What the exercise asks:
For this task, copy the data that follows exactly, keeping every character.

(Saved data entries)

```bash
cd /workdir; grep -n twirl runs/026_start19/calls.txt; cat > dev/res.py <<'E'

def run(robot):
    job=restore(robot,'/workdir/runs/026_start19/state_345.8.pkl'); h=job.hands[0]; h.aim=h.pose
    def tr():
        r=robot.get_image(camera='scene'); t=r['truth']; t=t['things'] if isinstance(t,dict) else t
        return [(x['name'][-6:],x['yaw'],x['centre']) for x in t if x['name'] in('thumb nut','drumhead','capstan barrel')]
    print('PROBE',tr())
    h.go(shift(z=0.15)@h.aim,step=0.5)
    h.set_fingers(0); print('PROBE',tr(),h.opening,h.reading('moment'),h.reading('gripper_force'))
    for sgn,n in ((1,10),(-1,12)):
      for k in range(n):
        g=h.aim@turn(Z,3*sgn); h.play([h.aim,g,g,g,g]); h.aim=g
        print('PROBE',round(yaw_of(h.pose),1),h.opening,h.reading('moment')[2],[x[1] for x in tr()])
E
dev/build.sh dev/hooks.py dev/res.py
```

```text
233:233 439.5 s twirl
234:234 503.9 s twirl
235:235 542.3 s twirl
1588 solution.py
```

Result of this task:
```bash
cd /workdir; grep -n twirl runs/026_start19/calls.txt; cat > dev/res.py <<'E'

def run(robot):
    job=restore(robot,'/workdir/runs/026_start19/state_345.8.pkl'); h=job.hands[0]; h.aim=h.pose
    def tr():
        r=robot.get_image(camera='scene'); t=r['truth']; t=t['things'] if isinstance(t,dict) else t
        return [(x['name'][-6:],x['yaw'],x['centre']) for x in t if x['name'] in('thumb nut','drumhead','capstan barrel')]
    print('PROBE',tr())
    h.go(shift(z=0.15)@h.aim,step=0.5)
    h.set_fingers(0); print('PROBE',tr(),h.opening,h.reading('moment'),h.reading('gripper_force'))
    for sgn,n in ((1,10),(-1,12)):
      for k in range(n):
        g=h.aim@turn(Z,3*sgn); h.play([h.aim,g,g,g,g]); h.aim=g
        print('PROBE',round(yaw_of(h.pose),1),h.opening,h.reading('moment')[2],[x[1] for x in tr()])
E
dev/build.sh dev/hooks.py dev/res.py
```

```text
233:233 439.5 s twirl
234:234 503.9 s twirl
235:235 542.3 s twirl
1588 solution.py
```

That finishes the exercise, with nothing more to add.